Can civility survive on an unfiltered internet? Is it a sad-but-inevitable feature of our connected world that we’ll occasionally witness the worst of humanity as well as the best?

Those are some of the hard questions that surfaced this week after the death of Robert Godwin Sr., a retired foundry worker and grandfather, aired on Facebook. Indeed, the video was shocking and startling for its brutality and immediacy. In the span of less than about a minute, a gunman whom police identified as Steve Stephens held up his smartphone camera to Mr. Godwin, and filmed his murder on a Cleveland street.

Of course, all acts of senseless violence are troubling, and the internet has long provided a stage for heinous acts. But the way Godwin’s death was recorded – and uploaded to the world's biggest social media platform – is stirring a reexamination of the role technology should play in an effort to keep our digital public squares freer of violence, hatred, and other abuses.

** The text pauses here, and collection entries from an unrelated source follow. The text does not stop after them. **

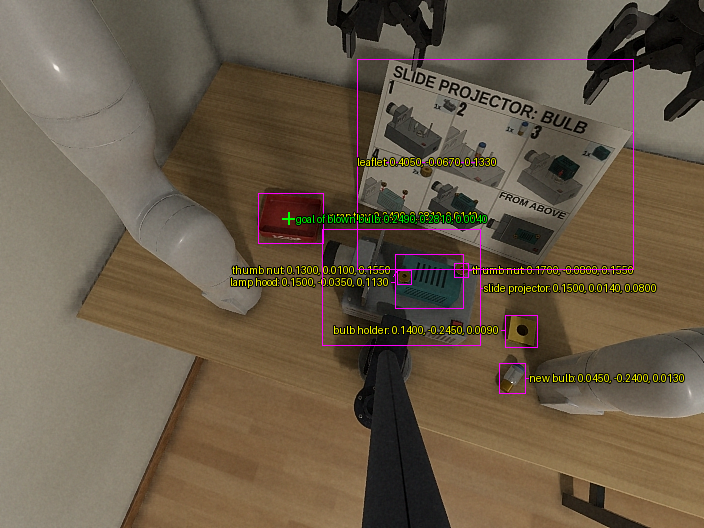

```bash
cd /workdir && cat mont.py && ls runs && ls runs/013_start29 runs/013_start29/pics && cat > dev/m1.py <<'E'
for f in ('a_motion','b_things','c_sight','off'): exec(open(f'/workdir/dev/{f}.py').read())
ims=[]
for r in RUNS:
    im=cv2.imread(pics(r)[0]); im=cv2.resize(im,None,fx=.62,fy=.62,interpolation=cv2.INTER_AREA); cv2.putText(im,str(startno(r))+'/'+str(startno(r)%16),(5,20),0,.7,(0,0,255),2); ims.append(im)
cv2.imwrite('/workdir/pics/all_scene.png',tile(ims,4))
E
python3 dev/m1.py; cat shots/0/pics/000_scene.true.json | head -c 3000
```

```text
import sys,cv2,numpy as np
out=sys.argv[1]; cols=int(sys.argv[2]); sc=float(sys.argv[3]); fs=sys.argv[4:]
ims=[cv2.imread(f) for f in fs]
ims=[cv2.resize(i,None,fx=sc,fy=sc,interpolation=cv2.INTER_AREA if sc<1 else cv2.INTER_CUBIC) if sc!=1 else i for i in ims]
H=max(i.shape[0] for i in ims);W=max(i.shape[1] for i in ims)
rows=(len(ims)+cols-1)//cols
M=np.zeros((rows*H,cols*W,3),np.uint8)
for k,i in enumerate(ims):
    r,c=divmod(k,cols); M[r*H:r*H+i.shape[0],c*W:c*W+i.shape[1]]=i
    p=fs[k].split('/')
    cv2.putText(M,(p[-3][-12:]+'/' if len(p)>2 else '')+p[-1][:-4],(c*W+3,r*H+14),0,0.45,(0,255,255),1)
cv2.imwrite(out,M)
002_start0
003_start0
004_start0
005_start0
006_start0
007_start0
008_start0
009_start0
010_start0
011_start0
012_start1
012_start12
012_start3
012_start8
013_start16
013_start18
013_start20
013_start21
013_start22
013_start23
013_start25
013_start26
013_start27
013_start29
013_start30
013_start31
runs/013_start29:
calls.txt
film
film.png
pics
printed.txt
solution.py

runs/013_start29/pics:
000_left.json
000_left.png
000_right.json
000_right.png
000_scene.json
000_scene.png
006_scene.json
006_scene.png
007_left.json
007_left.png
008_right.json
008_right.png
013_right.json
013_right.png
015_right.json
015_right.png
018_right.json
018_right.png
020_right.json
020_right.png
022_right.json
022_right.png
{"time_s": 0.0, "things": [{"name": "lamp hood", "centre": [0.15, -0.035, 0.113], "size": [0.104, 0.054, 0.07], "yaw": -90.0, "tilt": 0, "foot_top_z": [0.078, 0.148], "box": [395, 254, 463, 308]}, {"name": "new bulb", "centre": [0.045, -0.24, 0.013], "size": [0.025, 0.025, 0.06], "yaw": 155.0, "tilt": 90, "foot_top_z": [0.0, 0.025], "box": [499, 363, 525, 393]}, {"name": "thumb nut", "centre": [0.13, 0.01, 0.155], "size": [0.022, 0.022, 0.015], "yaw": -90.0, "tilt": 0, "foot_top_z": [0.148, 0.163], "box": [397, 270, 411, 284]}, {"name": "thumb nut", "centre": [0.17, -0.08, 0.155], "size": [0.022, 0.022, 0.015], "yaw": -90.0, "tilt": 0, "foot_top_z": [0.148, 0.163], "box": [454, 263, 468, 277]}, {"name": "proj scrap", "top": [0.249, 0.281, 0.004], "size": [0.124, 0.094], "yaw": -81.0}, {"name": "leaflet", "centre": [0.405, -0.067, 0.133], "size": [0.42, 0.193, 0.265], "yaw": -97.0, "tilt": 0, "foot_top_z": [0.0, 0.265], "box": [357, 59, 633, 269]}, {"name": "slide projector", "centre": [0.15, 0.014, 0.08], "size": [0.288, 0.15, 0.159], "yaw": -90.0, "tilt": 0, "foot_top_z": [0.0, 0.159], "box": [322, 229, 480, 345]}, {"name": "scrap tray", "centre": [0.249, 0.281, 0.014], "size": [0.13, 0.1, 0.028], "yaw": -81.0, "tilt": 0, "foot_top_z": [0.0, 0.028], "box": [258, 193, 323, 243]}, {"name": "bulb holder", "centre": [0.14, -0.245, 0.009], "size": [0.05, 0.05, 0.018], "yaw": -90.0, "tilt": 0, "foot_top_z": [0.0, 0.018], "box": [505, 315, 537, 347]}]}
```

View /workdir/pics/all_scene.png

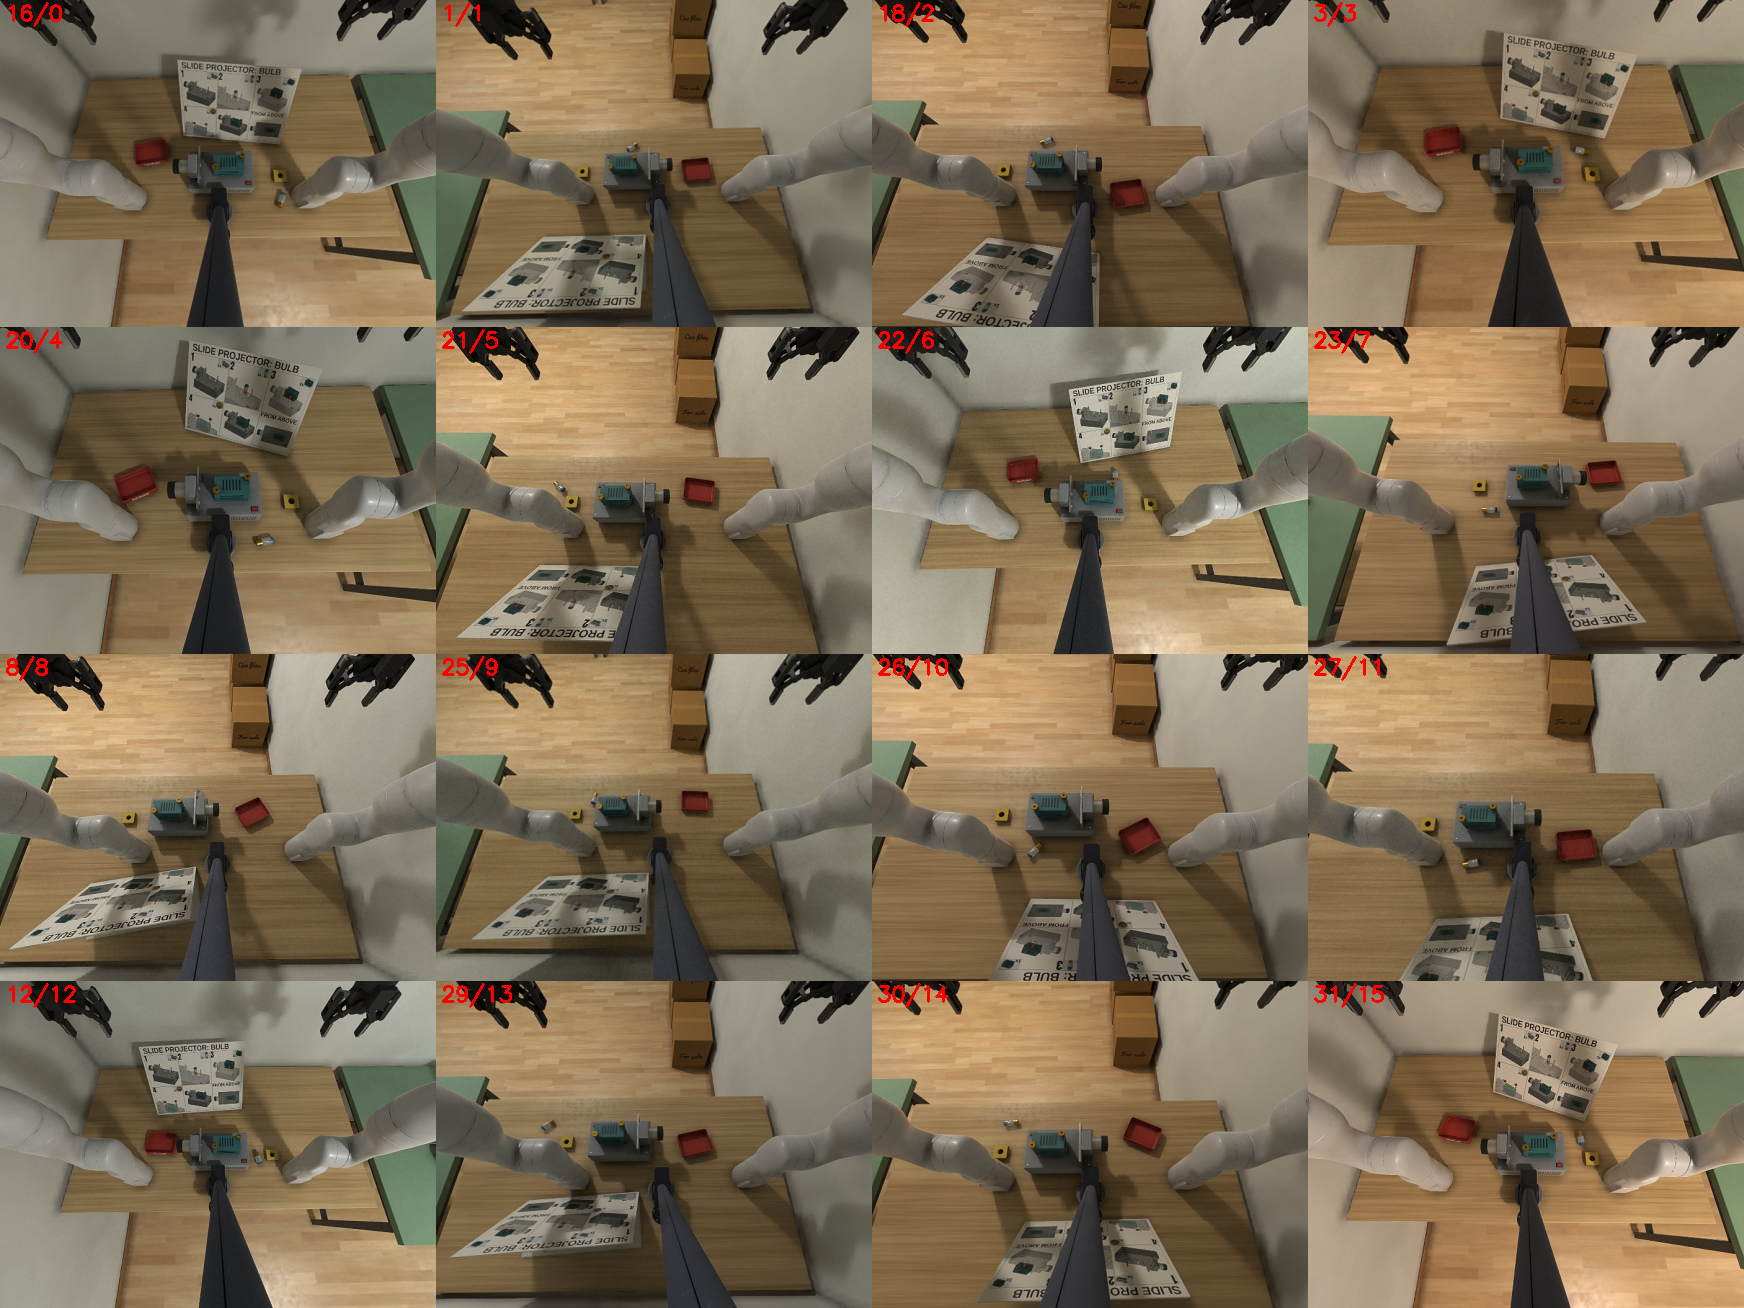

Godwin’s killing is “an act that hits us hard in the gut,” says Andrea Weckerle, founder of CiviliNation, a group that promotes more civil discourse on the web and and works to prevent online harassment. "This particular situation is one [that] almost everyone can agree is horrifying."

But it’s something that Facebook should have anticipated, too, since rolling out Facebook Live, its real-time video streaming feature. Around the time of its launch last year, Facebook CEO Mark Zuckerberg said Facebook Live was meant to support "the most personal and emotional and raw and visceral ways people want to communicate."

Godwin's murder wasn't streamed live, but the alleged killer did use that platform minutes later to confess to the killing. Mr. Stevens has since taken his own life.

"I would be amazed if the brilliant people at Facebook could not anticipate that someone would use it in this way," says Ms. Weckerle. Therefore, she says, the company needs to rethink how it monitors for the worst kinds of images and videos surfacing on the platform.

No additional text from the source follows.